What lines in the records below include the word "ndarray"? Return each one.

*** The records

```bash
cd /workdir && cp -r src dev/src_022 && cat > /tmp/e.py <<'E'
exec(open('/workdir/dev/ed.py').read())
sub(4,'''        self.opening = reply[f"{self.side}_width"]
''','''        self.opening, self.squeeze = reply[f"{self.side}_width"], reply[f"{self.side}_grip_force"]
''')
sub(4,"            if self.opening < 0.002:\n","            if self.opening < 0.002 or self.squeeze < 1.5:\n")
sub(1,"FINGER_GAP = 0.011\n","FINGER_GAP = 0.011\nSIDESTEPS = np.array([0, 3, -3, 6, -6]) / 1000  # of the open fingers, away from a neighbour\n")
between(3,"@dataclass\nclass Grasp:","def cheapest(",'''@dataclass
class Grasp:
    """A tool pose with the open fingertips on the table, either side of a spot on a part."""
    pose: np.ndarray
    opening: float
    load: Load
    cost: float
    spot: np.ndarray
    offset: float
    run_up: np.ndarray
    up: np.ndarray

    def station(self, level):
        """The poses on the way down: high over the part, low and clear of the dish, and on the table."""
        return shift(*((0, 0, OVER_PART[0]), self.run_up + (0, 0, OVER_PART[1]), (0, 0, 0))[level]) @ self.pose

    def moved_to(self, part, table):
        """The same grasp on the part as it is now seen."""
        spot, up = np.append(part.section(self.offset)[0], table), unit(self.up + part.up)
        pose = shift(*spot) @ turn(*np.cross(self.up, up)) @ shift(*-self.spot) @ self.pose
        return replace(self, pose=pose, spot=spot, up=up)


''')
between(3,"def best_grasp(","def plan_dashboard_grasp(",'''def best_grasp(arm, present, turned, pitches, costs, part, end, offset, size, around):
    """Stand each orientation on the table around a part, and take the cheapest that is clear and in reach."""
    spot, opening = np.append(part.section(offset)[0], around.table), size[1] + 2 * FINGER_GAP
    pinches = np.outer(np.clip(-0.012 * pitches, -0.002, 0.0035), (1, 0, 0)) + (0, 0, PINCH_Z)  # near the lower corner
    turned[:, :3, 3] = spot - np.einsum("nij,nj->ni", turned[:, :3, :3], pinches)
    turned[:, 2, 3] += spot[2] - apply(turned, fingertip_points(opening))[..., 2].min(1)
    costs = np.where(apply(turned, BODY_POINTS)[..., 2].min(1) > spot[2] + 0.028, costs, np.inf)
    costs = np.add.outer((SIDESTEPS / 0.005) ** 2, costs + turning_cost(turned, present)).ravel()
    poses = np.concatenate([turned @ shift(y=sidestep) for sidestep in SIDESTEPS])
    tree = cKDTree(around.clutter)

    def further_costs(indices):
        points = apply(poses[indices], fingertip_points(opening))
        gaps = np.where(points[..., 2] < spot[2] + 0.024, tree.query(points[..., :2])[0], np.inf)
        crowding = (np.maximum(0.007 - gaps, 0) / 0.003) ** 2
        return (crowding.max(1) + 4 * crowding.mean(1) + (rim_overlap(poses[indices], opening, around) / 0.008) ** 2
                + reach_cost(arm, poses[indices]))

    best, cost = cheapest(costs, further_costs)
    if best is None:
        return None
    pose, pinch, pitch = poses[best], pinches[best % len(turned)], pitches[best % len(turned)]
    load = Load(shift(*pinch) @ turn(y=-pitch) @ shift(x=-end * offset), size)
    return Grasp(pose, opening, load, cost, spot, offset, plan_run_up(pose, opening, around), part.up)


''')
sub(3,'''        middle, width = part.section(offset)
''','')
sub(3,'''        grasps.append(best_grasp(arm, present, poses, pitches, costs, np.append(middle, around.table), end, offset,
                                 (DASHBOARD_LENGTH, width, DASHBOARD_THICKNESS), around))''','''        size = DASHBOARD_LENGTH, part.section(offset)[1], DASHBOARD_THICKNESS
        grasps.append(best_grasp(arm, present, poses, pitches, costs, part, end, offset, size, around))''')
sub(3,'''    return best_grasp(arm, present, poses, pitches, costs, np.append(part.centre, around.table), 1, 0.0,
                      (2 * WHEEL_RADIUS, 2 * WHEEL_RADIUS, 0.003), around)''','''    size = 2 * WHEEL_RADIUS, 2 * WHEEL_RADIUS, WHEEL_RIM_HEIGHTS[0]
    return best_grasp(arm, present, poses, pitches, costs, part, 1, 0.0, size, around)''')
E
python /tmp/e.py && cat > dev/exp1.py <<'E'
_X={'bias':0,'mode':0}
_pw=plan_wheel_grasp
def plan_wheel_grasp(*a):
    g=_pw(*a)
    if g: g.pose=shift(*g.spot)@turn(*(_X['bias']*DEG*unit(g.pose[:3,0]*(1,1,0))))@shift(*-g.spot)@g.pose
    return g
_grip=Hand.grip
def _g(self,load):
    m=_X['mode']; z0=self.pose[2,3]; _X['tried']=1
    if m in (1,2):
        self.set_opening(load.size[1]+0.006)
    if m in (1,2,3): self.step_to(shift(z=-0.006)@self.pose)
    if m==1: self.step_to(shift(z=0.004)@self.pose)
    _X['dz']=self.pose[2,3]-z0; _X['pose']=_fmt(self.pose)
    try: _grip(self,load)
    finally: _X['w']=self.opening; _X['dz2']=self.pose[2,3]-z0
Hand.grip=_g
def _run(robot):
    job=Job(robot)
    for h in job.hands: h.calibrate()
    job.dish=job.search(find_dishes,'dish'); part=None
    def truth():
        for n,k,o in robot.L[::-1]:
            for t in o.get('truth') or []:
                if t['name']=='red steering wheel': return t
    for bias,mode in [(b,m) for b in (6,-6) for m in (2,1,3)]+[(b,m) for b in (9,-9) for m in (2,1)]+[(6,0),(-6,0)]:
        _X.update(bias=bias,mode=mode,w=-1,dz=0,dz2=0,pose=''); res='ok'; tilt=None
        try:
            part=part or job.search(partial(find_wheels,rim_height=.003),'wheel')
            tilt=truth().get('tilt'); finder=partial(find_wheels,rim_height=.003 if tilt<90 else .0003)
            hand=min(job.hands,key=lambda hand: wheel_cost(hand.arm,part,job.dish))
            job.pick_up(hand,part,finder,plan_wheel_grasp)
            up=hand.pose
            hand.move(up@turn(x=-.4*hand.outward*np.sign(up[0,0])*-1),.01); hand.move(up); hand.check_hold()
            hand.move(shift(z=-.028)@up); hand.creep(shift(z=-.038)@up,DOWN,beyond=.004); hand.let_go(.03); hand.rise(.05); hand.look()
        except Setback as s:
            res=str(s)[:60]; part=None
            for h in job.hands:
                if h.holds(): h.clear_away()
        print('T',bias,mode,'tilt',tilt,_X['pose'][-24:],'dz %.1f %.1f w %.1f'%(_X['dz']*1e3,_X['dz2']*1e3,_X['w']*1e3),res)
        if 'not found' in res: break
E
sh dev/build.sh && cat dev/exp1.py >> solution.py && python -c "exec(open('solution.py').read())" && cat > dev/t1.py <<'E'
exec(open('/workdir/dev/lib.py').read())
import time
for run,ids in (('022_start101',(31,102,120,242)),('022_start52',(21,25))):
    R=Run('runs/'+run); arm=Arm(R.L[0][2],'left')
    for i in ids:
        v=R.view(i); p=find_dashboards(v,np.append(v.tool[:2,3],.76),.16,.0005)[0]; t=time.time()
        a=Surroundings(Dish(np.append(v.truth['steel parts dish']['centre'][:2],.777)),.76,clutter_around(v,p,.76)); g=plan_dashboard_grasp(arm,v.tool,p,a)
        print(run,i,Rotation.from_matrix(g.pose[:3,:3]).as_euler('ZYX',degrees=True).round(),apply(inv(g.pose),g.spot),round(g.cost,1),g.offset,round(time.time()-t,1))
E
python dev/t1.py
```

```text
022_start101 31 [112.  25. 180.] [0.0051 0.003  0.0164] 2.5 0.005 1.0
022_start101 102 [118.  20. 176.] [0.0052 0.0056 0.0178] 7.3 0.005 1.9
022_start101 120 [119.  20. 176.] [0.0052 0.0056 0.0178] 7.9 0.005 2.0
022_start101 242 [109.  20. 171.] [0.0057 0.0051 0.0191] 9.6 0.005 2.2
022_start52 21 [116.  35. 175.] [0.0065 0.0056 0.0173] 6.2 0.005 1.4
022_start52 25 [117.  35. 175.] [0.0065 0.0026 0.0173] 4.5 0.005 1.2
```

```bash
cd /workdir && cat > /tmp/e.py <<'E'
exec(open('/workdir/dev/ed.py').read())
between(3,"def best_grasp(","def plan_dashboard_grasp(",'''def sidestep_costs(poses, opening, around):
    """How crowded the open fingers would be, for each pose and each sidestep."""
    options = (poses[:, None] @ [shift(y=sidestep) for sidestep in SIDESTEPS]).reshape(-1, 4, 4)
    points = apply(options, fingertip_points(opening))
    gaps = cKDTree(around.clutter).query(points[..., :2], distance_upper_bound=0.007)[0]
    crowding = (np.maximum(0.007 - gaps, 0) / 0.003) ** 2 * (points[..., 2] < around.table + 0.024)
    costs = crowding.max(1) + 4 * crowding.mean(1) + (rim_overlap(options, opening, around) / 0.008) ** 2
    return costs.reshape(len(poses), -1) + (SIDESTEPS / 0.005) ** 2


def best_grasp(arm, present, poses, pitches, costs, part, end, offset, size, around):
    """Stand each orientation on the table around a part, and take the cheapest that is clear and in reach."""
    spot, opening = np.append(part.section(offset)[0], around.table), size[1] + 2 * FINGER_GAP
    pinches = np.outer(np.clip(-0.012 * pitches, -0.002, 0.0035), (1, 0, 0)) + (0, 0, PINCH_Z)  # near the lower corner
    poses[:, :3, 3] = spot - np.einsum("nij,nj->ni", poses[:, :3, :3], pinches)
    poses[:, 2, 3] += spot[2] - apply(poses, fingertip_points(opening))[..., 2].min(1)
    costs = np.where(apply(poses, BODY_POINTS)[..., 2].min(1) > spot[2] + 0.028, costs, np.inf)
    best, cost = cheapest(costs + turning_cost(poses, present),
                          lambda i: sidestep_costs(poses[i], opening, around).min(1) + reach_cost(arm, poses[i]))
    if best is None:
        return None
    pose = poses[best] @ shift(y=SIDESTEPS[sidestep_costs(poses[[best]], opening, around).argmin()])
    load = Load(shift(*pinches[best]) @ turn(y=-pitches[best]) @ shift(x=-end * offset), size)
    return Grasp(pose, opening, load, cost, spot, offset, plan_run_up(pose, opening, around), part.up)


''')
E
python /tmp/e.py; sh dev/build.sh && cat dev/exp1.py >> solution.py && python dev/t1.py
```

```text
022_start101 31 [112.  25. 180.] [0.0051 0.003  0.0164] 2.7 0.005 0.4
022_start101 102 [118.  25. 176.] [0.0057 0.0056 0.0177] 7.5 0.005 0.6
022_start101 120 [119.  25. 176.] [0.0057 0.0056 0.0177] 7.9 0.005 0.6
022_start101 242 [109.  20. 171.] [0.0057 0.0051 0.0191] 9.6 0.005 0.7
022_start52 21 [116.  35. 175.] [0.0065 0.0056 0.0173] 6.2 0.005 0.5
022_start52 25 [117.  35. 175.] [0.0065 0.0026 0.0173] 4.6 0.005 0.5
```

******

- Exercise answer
    pose: np.ndarray
    spot: np.ndarray
    run_up: np.ndarray
    up: np.ndarray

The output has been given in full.